陆宇简单收拾了一个背包,里面塞了几件换洗衣物,最重要的,是小心地放好了那张折叠整齐的奖学金证书复印件,以及用第一次奖学金的钱,给父母买的一点小礼物——给父亲买的一个便携式电子血压计(比老式的更准更方便),给母亲买的一条柔软的羊毛围巾。
元旦清晨,天还没亮透,陆宇就背起背包,悄悄离开了还在睡梦中的宿舍。寒风凛冽,校园一片寂静。他坐上最早一班公交车,赶往长途汽车站。车站里人头攒动,大多是返乡的旅客,拖着大包小包,脸上洋溢着归家的期盼。陆宇混在人群中,感觉自己不再是那个初来星城时懵懂忐忑的少年,而是一个有了明确方向和归属的求学者。
长途汽车在高速公路上飞驰,窗外的景色由城市的繁华逐渐变为冬日的田野,萧瑟中透着安宁。陆宇靠着车窗,却没有睡觉。他望着窗外飞速倒退的风景,脑海里像过电影般回放着这半年的点点滴滴:初入校园的茫然,送外卖的艰辛,被流言中伤的委屈,期中考试的逆袭,解剖实验室里的敬畏,平安夜的沉思,还有拿到奖学金时的激动……这一切,都浓缩成了背包里那张薄薄的纸,和此刻归心似箭的心情。
下午时分,汽车终于颠簸着驶入了林江县长途汽车站。熟悉的乡音、略带浑浊的空气、略显陈旧的站台,一切都让陆宇感到一种踏实的亲切。他刚走出出站口,一眼就看到了那个在寒风中翘首以盼的熟悉身影——母亲李娟。
母亲显然等了很久,鼻子冻得通红,双手不停地搓着。一看到陆宇,她的眼睛瞬间就亮了,小跑着迎上来,不由分说地接过他肩上的背包,嘴里一连串地问:“小宇!累不累?车上冷不冷?饿了吧?快回家,妈给你炖了鸡汤!”
“妈,我不累。”陆宇看着母亲明显比开学时多了些皱纹的眼角,心里一阵酸软。他注意到母亲身上穿的还是那件穿了多年的旧棉袄,心里暗下决心,下次一定要给母亲买件新的。
回到那个位于镇子边缘、略显简陋却收拾得干干净净的家,父亲陆大山正坐在堂屋的小板凳上剥花生,听到动静抬起头,脸上露出难得的、清晰可见的笑容,放下手里的活计站起身:“回来了。”

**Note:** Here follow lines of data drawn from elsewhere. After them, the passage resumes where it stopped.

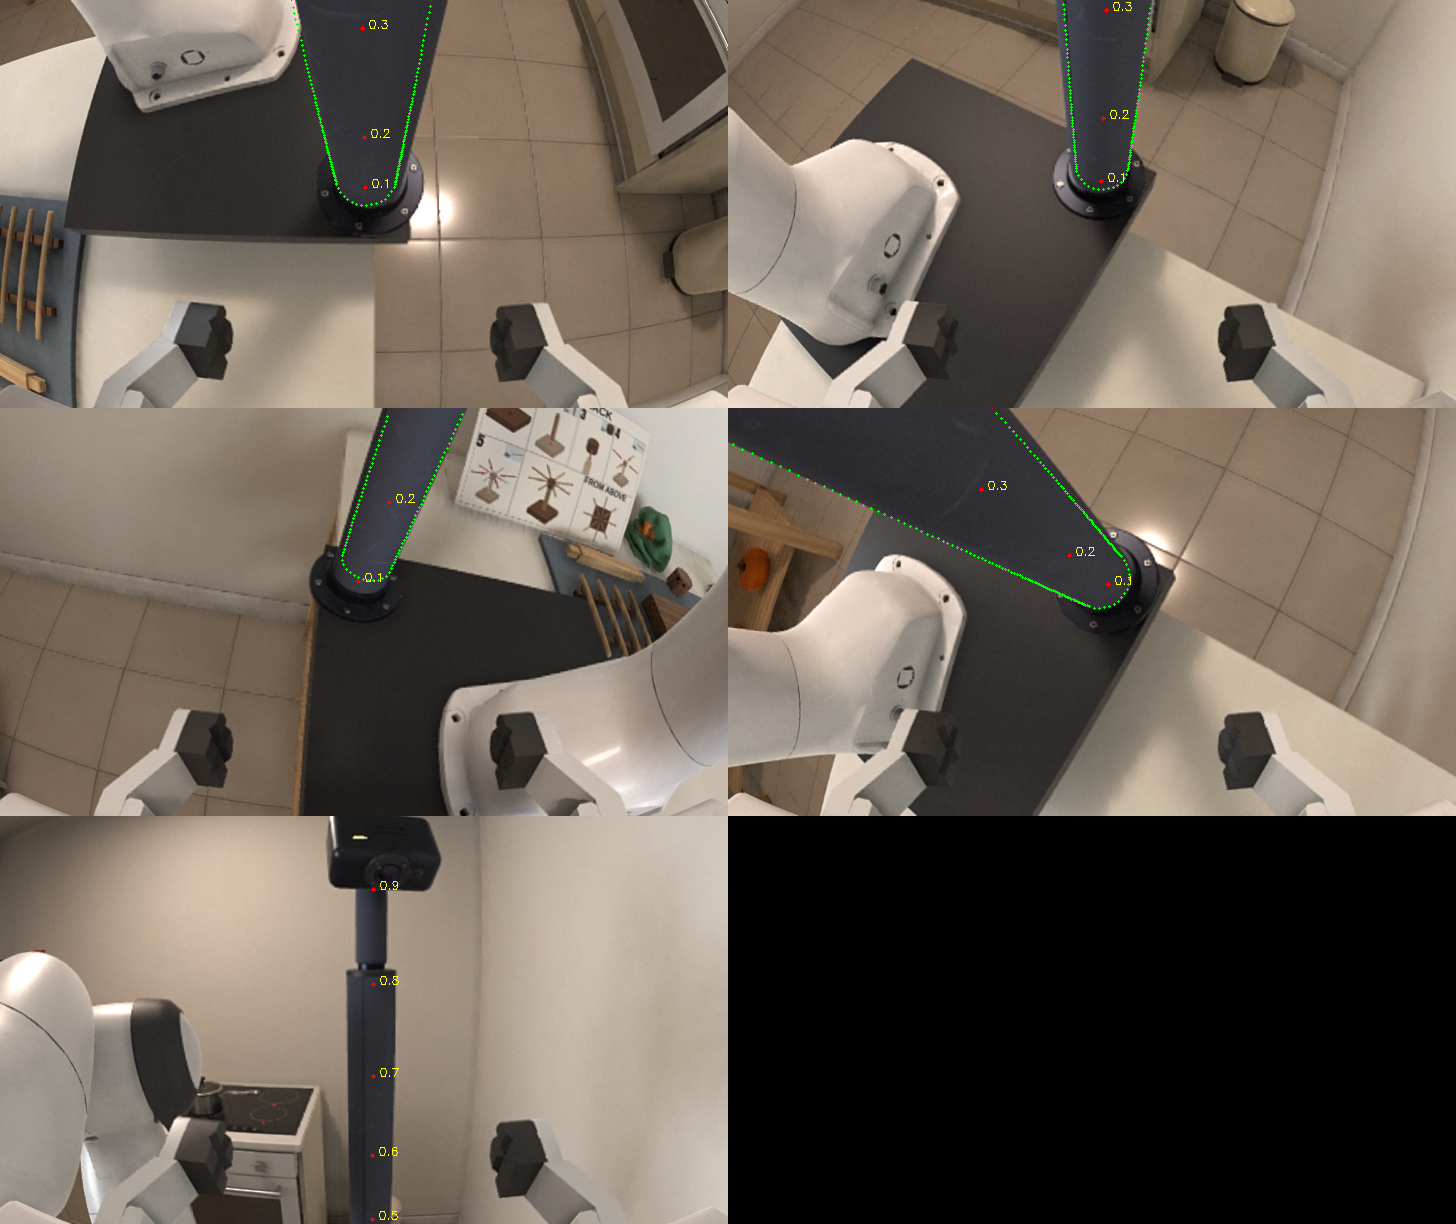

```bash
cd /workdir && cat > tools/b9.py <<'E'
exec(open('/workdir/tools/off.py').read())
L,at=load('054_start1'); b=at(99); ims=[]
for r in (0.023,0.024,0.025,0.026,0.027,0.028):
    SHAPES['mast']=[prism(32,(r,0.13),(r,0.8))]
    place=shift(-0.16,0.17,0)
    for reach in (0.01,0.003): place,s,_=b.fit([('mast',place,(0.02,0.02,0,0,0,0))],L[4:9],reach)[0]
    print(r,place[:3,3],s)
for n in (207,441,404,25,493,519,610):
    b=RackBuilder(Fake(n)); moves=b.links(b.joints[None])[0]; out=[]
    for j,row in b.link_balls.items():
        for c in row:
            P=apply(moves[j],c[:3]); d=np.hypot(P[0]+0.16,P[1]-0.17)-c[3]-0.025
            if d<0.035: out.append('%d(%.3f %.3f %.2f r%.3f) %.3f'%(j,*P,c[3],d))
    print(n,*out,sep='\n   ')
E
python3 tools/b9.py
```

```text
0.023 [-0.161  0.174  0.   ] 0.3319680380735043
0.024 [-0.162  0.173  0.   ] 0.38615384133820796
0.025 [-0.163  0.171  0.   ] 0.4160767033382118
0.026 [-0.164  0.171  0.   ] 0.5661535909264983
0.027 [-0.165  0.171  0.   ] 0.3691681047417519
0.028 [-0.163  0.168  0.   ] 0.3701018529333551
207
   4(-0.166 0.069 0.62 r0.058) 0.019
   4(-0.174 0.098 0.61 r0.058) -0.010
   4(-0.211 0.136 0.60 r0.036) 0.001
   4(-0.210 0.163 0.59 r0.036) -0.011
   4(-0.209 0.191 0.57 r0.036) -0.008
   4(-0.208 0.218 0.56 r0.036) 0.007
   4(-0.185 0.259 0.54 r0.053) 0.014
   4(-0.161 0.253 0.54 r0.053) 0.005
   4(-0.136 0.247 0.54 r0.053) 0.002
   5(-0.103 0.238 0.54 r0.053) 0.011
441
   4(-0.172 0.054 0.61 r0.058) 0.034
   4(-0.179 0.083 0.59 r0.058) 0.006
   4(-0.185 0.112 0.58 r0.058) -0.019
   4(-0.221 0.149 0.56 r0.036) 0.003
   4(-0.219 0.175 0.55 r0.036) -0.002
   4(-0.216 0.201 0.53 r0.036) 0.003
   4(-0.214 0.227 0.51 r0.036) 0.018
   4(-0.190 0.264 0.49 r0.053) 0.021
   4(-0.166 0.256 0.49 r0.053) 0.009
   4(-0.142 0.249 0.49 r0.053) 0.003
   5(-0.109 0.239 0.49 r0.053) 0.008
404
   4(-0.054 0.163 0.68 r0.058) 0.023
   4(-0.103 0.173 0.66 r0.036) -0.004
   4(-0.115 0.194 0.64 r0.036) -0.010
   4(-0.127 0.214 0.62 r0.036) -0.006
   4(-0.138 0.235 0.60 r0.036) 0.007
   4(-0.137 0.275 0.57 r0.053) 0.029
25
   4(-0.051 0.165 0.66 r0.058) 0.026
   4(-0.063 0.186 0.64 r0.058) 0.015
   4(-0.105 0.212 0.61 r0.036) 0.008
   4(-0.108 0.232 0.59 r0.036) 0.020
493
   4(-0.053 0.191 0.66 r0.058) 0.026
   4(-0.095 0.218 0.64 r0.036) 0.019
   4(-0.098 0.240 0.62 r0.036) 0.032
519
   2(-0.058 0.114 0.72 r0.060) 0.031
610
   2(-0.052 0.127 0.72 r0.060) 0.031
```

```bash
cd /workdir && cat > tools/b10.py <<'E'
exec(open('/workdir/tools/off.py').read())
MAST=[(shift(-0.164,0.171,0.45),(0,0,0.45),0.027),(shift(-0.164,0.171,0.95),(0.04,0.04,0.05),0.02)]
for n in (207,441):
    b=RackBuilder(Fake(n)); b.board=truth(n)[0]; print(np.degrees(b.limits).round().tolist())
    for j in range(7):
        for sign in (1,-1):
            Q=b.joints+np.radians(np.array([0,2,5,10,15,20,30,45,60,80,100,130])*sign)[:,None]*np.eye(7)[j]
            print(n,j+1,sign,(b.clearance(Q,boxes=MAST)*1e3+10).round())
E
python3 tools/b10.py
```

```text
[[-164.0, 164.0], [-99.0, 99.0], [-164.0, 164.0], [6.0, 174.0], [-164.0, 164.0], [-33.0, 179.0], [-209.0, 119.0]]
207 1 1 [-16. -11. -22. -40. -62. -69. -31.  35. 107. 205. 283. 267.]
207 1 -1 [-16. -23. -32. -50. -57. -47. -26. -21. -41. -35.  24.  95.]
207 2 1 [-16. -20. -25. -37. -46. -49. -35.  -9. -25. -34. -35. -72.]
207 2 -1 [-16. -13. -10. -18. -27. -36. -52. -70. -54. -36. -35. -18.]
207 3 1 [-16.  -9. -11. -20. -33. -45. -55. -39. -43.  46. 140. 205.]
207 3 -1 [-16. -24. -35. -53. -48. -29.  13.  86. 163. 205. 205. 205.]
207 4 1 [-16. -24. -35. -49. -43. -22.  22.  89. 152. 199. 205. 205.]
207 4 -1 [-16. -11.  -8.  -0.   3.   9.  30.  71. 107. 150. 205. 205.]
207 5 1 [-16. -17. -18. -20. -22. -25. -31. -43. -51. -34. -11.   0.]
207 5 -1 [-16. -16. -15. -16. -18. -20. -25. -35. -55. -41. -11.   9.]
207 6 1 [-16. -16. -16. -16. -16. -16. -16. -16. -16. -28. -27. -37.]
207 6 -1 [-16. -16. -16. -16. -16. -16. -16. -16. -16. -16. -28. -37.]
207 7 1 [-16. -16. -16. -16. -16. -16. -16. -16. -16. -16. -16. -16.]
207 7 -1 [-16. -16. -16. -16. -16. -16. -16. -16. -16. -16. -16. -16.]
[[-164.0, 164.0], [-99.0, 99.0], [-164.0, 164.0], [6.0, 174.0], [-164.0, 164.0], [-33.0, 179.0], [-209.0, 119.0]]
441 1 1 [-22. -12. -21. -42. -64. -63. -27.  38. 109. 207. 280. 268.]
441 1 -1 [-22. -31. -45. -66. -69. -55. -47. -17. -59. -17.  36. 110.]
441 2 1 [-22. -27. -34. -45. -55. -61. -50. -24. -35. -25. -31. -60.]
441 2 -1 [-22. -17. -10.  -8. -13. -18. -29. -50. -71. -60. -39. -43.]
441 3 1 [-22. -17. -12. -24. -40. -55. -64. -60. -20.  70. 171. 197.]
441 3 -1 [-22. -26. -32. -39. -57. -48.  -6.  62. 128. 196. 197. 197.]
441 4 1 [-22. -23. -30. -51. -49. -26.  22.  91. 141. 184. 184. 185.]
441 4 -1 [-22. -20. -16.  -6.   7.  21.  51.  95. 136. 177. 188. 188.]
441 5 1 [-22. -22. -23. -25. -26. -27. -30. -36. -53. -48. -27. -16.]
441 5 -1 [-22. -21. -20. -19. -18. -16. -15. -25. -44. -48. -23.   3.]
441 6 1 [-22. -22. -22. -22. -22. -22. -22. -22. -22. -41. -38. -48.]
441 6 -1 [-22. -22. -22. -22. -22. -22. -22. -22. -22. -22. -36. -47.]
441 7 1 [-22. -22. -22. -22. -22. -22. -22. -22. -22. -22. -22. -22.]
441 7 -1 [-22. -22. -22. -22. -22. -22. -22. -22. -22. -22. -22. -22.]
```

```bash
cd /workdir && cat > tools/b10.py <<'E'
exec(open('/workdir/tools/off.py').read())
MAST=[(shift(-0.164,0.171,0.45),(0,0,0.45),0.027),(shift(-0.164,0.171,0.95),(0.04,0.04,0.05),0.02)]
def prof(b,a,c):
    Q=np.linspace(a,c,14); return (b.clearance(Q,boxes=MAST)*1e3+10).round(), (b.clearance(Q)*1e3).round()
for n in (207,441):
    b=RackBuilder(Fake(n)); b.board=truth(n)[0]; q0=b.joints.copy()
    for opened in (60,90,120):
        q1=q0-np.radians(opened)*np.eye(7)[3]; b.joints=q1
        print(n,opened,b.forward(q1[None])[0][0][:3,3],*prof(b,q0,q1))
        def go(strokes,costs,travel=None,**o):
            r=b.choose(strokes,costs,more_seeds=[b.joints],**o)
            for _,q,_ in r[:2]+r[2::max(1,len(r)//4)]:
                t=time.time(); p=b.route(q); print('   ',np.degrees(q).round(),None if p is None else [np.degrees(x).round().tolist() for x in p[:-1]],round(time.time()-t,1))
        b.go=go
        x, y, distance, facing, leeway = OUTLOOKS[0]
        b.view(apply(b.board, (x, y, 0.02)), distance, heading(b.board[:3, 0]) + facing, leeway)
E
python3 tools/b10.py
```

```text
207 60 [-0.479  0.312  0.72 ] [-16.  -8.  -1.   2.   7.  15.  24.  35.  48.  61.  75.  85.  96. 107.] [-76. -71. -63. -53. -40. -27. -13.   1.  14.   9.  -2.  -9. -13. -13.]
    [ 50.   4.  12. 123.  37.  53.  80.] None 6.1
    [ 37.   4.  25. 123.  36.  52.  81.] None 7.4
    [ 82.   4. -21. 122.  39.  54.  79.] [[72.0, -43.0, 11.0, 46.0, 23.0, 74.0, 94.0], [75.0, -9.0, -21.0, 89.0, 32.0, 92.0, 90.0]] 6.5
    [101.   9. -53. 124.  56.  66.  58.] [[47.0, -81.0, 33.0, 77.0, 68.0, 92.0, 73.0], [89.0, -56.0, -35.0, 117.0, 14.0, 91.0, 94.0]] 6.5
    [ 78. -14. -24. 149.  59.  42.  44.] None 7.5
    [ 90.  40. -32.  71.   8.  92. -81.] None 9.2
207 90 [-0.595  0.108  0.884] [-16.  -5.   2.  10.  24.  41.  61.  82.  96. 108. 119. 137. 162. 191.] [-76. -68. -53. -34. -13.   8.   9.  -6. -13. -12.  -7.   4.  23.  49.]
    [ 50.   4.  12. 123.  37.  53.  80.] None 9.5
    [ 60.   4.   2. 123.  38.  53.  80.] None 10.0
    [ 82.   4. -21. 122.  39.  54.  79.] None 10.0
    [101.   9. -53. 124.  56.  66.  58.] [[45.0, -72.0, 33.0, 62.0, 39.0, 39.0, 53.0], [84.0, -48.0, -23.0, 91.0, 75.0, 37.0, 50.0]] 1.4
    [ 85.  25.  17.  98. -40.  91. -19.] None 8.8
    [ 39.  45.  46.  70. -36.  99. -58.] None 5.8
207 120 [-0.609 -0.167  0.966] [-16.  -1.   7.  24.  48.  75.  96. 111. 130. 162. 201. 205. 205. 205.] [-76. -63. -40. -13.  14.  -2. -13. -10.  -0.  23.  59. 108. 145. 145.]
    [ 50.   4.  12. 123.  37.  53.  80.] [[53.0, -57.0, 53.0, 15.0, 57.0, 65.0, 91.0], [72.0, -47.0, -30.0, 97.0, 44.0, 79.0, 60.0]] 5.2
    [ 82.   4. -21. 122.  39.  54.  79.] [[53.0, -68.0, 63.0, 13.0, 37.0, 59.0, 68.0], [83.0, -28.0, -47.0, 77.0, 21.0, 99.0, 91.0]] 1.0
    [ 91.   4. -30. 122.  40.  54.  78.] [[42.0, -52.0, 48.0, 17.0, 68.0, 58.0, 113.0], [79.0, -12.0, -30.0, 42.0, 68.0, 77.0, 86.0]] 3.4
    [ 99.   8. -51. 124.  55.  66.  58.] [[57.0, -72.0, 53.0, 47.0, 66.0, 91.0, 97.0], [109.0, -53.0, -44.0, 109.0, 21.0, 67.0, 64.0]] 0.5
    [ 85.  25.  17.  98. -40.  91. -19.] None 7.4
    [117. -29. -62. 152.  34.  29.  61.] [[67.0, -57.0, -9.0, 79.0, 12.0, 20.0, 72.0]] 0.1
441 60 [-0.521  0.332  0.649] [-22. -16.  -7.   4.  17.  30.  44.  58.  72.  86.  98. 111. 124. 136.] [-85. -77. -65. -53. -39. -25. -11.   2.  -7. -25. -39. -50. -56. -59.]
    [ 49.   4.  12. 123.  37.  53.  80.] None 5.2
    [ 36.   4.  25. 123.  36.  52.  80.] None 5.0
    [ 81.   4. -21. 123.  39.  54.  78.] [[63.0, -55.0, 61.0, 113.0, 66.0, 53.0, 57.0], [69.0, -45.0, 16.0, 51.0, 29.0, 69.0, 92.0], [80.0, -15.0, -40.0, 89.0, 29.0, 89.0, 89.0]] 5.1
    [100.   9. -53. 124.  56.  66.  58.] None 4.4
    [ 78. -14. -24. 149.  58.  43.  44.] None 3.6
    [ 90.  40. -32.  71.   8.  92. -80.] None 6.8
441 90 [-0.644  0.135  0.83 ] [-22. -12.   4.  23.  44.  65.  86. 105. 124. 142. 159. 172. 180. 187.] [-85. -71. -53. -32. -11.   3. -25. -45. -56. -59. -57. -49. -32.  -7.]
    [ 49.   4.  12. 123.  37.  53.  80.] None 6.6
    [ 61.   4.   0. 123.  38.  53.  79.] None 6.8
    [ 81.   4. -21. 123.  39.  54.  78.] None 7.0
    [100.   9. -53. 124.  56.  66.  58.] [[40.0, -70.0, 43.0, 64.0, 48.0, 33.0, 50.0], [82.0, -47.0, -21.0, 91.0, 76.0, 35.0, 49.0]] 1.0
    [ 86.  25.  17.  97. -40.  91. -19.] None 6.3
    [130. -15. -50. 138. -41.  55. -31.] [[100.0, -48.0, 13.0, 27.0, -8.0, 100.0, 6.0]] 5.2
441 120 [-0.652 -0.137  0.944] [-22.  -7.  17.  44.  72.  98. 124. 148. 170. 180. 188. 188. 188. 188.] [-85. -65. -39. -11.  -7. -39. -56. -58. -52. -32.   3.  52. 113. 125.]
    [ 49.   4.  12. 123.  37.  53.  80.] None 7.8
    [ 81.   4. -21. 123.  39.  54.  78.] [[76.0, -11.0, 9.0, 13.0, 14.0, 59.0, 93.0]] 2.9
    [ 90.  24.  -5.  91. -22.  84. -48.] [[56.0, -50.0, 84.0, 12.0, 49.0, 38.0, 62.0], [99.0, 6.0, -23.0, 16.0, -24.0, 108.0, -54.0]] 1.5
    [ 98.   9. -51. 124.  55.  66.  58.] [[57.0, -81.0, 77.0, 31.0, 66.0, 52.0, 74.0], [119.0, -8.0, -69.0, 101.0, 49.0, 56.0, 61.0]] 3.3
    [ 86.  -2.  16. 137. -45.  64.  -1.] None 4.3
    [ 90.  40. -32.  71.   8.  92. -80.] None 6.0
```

“爸,我回来了。”陆宇看着父亲,感觉他似乎比几个月前又清瘦了一些,但精神头看起来还不错。
晚饭异常丰盛,母亲做了满满一桌子菜,全是陆宇爱吃的。吃饭时,父母几乎没怎么动筷子,只是一个劲儿地给他夹菜,问他学校的生活,吃得好不好,睡得好不好,和同学相处得怎么样。陆宇耐心地一一回答,报喜不报忧,重点描述了大学校园的广阔、图书馆的藏书丰富、老师们的博学,以及室友们的友善。
饭后,陆宇郑重地拿出了那份奖学金证书的复印件,递到父母面前。
“爸,妈,这就是我跟你们说的奖学金。国家励志奖学金和学校的优秀新生奖。”他的声音带着一丝不易察觉的骄傲。
母亲小心翼翼地接过那张纸,仿佛捧着什么稀世珍宝,手指轻轻抚摸着上面的字迹和红印,眼眶立刻就红了,嘴里喃喃道:“好…真好…我儿子争气…”她抬头看着陆宇,眼泪终于忍不住掉了下来,是喜悦的泪水。
父亲接过证书,戴着老花镜,凑在灯下看了很久很久,黧黑的脸上肌肉微微抽动,最后只是重重地拍了拍陆宇的肩膀,声音沙哑而低沉:“好!这比啥都强!”千言万语,都凝聚在这几个字和那有力的拍打中。